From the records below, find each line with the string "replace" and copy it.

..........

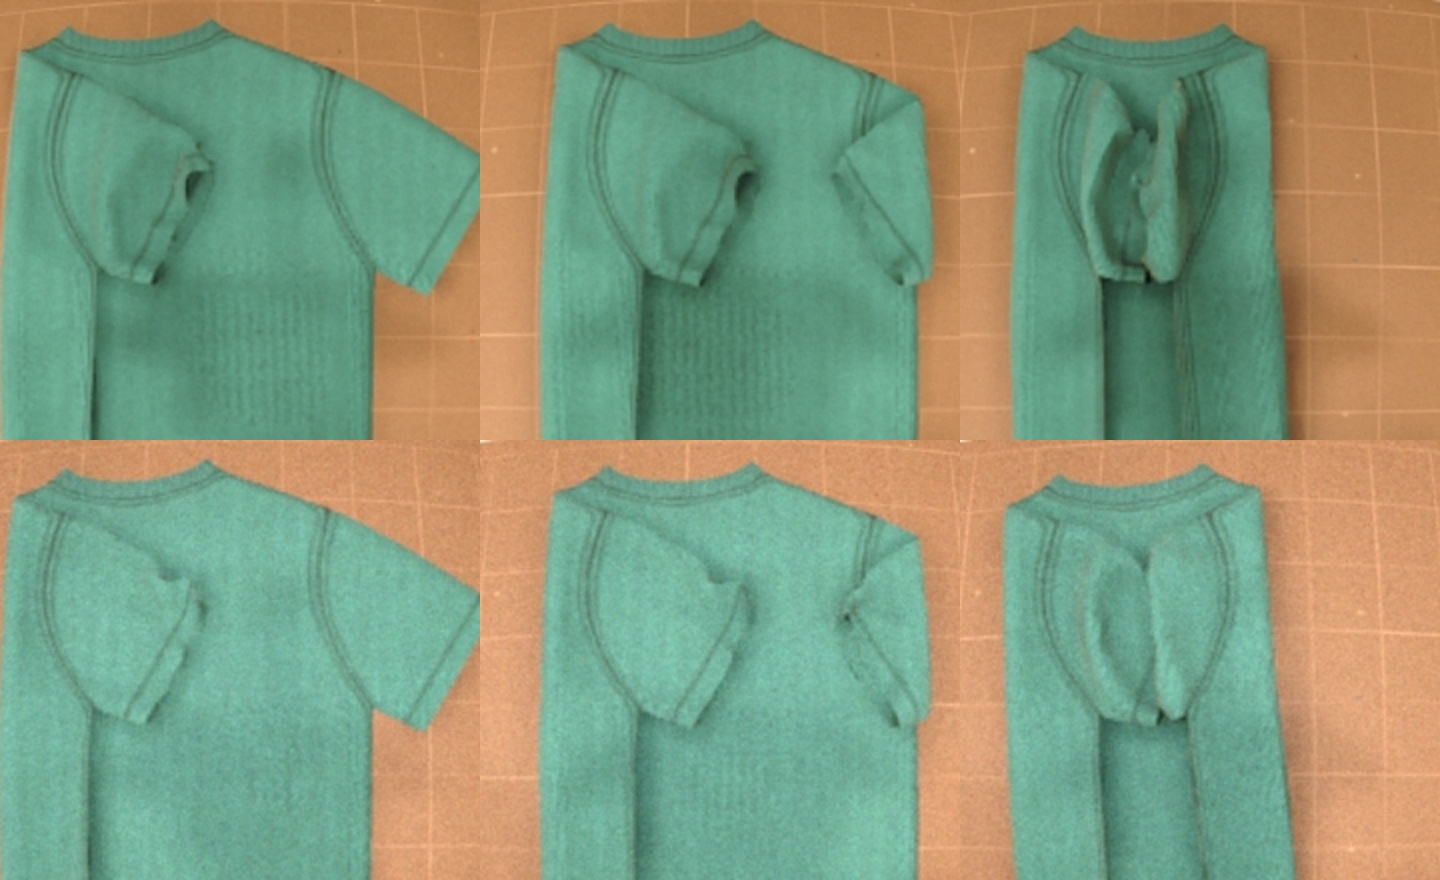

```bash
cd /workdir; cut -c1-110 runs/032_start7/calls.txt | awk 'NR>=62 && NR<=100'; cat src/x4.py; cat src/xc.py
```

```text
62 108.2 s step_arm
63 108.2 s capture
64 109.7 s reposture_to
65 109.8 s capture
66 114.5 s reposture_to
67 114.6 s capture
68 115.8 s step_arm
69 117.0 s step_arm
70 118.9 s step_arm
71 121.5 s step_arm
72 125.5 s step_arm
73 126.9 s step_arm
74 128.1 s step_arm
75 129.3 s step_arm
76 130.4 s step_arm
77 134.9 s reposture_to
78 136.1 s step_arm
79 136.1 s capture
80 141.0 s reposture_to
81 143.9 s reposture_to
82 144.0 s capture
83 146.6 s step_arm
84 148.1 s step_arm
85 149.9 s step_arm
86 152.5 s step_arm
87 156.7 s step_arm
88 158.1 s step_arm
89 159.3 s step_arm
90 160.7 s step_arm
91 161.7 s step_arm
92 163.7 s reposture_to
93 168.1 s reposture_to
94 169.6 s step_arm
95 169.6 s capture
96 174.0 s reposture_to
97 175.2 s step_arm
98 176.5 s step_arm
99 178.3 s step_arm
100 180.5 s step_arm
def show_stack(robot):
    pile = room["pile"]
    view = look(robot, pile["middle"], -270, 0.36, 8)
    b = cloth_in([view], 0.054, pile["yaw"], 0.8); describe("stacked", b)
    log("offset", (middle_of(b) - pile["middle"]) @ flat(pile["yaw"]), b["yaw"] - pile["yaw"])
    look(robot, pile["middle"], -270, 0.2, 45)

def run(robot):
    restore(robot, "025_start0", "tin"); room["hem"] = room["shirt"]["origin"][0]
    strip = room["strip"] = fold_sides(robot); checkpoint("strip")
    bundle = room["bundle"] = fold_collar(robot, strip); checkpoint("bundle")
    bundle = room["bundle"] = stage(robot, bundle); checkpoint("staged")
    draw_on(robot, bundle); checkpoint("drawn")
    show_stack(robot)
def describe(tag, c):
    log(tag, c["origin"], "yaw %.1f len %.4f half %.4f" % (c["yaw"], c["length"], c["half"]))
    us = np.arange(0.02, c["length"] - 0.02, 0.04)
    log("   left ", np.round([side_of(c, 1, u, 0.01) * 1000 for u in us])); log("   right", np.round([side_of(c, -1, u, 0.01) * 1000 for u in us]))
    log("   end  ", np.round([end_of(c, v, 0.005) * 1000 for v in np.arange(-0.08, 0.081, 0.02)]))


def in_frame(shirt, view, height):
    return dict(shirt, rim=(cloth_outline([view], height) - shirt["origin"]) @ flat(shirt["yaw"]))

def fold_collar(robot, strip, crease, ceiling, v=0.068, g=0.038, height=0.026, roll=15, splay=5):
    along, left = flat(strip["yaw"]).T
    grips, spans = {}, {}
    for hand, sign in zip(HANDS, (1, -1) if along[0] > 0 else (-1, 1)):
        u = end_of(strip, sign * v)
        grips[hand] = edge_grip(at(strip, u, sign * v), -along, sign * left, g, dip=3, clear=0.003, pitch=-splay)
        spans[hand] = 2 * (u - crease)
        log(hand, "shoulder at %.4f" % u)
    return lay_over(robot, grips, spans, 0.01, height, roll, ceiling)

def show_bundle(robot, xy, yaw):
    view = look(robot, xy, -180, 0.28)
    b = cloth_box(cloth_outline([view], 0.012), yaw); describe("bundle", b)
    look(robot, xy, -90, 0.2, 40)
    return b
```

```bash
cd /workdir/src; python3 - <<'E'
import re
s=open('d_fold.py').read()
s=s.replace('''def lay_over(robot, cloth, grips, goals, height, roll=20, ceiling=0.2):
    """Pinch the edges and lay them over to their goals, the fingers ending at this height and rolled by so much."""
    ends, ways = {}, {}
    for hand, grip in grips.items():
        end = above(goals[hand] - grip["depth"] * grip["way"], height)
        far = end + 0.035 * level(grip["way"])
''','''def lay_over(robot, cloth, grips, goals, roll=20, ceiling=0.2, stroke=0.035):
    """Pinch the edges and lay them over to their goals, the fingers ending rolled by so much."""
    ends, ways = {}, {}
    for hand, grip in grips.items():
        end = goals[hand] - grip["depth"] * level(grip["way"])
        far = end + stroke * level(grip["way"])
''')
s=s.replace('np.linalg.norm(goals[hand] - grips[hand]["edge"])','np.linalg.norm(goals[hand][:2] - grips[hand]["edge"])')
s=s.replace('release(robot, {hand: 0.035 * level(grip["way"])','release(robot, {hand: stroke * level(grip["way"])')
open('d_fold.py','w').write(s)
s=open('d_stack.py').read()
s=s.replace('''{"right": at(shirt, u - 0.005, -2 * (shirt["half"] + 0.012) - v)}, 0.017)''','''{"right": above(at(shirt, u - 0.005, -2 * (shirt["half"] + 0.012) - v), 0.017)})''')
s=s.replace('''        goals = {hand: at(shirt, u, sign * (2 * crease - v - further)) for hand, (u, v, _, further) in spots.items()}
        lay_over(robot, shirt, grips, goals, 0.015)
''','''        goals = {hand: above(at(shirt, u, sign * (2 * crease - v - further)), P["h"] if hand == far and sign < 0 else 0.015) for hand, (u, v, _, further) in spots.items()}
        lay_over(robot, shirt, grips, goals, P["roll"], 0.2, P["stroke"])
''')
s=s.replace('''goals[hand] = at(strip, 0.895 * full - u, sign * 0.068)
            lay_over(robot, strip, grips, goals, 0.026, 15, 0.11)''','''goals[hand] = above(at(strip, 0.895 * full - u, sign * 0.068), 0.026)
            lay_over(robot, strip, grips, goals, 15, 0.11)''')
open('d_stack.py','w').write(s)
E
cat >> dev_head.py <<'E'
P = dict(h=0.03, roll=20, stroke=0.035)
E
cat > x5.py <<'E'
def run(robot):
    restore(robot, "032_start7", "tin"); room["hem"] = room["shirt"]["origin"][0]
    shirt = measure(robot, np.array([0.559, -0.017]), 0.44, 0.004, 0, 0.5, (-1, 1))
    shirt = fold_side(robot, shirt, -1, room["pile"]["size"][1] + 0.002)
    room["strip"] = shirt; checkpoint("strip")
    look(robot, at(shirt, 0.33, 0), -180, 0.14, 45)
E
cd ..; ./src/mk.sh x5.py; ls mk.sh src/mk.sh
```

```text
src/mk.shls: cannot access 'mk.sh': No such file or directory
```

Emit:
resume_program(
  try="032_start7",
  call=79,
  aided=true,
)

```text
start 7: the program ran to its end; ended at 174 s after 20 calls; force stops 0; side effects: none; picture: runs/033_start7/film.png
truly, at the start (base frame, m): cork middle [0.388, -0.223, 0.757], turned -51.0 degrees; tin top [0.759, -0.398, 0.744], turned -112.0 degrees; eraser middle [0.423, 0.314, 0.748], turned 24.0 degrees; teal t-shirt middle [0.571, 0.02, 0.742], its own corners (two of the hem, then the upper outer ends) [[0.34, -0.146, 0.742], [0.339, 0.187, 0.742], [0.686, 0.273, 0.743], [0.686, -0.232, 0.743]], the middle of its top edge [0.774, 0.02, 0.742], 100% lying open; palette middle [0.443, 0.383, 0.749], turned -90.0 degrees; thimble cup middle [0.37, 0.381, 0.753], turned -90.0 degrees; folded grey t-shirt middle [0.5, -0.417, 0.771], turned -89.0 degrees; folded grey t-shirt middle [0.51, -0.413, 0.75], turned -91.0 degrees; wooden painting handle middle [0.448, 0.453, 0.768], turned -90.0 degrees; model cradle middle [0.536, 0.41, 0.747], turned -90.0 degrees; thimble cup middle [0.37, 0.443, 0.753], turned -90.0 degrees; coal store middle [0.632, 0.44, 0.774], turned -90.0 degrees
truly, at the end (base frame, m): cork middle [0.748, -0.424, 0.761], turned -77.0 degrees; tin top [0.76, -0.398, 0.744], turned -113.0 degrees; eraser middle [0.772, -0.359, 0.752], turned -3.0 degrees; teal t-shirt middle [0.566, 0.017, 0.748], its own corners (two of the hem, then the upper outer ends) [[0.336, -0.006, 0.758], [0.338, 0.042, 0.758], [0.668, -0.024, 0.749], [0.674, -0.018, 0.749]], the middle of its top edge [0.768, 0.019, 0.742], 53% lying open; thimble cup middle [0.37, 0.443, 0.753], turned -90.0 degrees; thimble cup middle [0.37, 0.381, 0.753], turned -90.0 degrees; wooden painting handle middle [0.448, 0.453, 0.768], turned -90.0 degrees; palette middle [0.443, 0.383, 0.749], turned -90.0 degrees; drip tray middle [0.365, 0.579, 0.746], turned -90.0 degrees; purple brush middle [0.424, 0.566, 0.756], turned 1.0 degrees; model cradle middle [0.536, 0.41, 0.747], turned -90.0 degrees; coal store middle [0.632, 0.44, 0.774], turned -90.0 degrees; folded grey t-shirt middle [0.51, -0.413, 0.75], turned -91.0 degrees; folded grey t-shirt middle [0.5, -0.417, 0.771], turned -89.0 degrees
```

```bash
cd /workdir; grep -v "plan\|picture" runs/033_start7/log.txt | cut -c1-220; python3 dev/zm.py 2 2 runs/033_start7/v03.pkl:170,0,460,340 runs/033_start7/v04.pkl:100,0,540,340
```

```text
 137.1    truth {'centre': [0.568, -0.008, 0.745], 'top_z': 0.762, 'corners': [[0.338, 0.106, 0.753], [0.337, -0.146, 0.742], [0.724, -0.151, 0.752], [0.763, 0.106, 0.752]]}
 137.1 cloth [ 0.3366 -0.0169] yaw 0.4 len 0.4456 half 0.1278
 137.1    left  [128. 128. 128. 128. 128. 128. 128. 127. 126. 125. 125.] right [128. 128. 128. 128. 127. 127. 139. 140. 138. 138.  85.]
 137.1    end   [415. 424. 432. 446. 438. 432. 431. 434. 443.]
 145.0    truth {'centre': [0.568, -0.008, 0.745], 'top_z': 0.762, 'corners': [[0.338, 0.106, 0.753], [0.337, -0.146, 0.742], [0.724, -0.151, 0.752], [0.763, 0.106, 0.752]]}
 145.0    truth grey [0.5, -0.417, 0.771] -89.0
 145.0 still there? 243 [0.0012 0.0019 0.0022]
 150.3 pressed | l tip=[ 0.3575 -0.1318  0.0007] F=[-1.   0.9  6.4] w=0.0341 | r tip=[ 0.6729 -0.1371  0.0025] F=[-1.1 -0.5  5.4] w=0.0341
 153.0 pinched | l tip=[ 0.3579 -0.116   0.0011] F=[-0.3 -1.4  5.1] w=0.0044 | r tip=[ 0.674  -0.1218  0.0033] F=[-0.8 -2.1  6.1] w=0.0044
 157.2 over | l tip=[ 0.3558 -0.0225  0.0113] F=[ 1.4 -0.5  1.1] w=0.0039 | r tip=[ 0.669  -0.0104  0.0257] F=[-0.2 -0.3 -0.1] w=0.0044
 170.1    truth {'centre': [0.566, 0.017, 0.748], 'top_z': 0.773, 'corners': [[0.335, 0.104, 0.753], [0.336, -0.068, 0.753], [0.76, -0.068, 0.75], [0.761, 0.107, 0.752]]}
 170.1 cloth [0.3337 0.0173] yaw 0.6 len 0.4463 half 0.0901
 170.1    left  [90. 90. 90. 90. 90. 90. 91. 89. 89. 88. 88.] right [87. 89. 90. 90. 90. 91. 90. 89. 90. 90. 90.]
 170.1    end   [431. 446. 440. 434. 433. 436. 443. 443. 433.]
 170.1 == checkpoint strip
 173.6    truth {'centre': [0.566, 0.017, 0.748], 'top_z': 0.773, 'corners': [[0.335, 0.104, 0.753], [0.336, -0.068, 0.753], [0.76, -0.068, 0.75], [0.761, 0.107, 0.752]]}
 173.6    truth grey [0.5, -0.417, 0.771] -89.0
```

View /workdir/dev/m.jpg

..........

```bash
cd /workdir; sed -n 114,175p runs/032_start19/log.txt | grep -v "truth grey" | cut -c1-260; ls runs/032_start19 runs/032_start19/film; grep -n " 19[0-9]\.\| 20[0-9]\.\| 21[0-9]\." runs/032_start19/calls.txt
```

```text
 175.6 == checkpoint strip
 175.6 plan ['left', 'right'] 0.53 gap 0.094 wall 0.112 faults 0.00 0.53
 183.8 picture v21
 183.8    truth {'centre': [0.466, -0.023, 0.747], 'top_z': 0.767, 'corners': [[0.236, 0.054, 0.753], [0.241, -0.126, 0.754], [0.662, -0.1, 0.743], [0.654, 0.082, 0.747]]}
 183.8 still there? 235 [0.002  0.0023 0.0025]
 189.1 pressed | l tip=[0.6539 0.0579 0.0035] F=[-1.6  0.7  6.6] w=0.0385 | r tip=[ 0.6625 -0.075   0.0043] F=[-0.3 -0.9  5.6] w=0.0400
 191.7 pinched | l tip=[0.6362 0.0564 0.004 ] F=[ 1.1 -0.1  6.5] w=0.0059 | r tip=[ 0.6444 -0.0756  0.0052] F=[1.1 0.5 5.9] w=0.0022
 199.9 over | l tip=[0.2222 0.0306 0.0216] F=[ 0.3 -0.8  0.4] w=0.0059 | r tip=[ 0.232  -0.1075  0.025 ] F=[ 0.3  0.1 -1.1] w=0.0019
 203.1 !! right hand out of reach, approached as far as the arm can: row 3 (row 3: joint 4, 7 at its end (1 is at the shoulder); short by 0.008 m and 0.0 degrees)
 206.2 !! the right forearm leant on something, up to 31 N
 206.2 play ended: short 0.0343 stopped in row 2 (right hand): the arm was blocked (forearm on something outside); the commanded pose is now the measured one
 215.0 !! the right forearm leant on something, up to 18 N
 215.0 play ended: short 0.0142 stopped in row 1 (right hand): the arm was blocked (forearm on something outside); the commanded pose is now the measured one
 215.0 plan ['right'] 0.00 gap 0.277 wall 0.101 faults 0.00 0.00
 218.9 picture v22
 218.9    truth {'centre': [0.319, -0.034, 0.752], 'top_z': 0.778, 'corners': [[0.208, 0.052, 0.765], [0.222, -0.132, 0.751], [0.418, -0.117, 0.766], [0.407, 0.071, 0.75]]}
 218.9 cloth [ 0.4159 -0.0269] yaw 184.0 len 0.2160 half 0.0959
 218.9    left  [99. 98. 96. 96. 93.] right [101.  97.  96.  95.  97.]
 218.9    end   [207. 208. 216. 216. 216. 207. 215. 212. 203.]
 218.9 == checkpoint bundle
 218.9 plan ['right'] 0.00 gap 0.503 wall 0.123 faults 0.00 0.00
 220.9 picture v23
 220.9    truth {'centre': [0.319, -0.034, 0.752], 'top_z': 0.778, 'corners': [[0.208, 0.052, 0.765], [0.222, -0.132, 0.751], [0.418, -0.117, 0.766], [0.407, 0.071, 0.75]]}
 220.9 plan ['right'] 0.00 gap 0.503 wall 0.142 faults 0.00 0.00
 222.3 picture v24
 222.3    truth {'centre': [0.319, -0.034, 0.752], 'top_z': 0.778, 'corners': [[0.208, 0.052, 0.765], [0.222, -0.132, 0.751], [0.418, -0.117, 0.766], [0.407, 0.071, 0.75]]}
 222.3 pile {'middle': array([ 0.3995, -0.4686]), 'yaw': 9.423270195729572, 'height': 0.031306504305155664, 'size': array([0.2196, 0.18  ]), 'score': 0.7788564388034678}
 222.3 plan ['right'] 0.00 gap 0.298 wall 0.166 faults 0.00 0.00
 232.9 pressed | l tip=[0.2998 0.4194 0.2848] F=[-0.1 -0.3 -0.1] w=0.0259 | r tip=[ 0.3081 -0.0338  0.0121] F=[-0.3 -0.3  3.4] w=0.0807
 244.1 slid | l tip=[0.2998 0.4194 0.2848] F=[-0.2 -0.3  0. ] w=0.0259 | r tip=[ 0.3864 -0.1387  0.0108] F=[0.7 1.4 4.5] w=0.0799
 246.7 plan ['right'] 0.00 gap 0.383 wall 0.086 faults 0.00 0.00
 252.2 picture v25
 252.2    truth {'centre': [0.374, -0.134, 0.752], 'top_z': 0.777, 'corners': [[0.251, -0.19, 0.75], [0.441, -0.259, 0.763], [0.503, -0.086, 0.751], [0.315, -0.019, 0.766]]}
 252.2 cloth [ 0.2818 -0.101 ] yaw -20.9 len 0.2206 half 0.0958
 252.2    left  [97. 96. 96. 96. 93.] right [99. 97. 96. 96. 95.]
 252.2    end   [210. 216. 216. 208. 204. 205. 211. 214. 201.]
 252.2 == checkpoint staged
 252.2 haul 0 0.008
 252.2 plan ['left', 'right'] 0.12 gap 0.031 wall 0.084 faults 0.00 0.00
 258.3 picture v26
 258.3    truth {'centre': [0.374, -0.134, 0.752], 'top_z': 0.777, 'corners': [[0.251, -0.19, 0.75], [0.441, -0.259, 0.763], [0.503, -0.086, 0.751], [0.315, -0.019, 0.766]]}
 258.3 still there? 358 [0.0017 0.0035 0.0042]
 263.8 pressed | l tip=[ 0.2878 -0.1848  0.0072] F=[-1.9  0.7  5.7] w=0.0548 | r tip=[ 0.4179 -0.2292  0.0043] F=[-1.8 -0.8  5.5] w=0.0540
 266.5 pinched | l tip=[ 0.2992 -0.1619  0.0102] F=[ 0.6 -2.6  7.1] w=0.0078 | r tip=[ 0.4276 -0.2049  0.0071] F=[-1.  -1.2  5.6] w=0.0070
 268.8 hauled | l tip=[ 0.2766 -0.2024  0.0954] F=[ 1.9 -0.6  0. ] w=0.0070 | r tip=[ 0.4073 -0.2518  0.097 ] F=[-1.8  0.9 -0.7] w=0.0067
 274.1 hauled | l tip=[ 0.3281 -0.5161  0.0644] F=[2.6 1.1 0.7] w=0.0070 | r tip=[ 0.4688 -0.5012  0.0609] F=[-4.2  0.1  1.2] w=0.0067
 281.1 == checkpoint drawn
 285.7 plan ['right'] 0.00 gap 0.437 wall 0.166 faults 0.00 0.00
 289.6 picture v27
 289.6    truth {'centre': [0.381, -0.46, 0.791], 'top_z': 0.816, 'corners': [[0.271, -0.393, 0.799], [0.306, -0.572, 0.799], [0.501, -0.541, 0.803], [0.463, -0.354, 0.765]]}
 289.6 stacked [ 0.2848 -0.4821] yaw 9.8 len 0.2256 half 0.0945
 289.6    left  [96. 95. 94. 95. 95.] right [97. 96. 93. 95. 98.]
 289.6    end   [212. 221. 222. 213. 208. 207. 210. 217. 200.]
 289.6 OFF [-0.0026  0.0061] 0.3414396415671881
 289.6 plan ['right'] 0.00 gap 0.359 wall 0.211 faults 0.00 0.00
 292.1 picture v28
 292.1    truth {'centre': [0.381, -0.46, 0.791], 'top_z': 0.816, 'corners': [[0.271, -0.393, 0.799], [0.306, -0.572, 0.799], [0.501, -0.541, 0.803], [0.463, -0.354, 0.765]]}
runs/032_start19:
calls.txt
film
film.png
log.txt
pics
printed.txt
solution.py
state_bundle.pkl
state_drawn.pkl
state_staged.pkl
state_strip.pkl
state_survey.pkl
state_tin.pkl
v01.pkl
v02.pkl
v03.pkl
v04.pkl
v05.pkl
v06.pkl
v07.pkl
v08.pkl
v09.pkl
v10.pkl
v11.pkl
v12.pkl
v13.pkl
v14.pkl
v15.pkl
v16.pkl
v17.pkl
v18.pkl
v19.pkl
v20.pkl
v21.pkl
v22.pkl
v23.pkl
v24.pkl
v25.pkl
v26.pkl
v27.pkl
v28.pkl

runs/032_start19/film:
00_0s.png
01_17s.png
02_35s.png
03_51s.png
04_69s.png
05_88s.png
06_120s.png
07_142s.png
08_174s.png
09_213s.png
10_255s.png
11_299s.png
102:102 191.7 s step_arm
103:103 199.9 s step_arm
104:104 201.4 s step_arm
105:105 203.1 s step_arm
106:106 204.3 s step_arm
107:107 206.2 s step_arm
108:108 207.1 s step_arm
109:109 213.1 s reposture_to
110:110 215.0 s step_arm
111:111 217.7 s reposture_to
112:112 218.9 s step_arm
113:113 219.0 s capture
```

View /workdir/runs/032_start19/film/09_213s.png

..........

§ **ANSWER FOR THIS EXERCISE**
s=s.replace('''def lay_over(robot, cloth, grips, goals, height, roll=20, ceiling=0.2):
s=s.replace('np.linalg.norm(goals[hand] - grips[hand]["edge"])','np.linalg.norm(goals[hand][:2] - grips[hand]["edge"])')
s=s.replace('release(robot, {hand: 0.035 * level(grip["way"])','release(robot, {hand: stroke * level(grip["way"])')
s=s.replace('''{"right": at(shirt, u - 0.005, -2 * (shirt["half"] + 0.012) - v)}, 0.017)''','''{"right": above(at(shirt, u - 0.005, -2 * (shirt["half"] + 0.012) - v), 0.017)})''')
s=s.replace('''        goals = {hand: at(shirt, u, sign * (2 * crease - v - further)) for hand, (u, v, _, further) in spots.items()}
s=s.replace('''goals[hand] = at(strip, 0.895 * full - u, sign * 0.068)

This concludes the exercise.